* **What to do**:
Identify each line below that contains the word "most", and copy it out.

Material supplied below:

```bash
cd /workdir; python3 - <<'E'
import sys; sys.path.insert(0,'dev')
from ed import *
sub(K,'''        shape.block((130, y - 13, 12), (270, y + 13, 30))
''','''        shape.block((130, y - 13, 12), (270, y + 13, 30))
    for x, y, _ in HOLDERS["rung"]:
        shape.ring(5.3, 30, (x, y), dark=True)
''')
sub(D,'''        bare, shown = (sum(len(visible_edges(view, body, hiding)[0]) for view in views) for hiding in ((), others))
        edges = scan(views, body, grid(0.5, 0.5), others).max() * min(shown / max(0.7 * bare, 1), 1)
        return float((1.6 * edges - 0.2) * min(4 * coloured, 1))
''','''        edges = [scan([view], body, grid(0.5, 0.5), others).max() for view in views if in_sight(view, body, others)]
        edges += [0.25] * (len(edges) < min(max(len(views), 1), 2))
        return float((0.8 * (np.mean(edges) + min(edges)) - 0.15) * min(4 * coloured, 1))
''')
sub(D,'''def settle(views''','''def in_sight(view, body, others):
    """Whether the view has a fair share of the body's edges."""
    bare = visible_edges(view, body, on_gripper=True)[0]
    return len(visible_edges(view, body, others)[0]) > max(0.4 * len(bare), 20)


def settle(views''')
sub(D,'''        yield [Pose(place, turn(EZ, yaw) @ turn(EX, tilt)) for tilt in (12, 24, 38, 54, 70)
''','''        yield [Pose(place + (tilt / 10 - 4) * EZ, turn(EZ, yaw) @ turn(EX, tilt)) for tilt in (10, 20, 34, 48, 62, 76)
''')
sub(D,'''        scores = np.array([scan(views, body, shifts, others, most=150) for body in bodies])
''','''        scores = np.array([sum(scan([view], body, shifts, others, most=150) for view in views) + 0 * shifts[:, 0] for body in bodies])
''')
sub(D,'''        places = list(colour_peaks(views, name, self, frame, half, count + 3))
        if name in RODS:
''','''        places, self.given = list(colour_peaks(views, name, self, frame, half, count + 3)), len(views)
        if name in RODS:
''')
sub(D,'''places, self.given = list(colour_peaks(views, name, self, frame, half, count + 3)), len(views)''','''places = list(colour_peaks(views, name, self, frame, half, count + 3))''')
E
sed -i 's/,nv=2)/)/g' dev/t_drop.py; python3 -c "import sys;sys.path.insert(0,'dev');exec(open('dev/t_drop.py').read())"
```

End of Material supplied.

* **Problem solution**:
sub(D,'''        scores = np.array([scan(views, body, shifts, others, most=150) for body in bodies])
''','''        scores = np.array([sum(scan([view], body, shifts, others, most=150) for view in views) + 0 * shifts[:, 0] for body in bodies])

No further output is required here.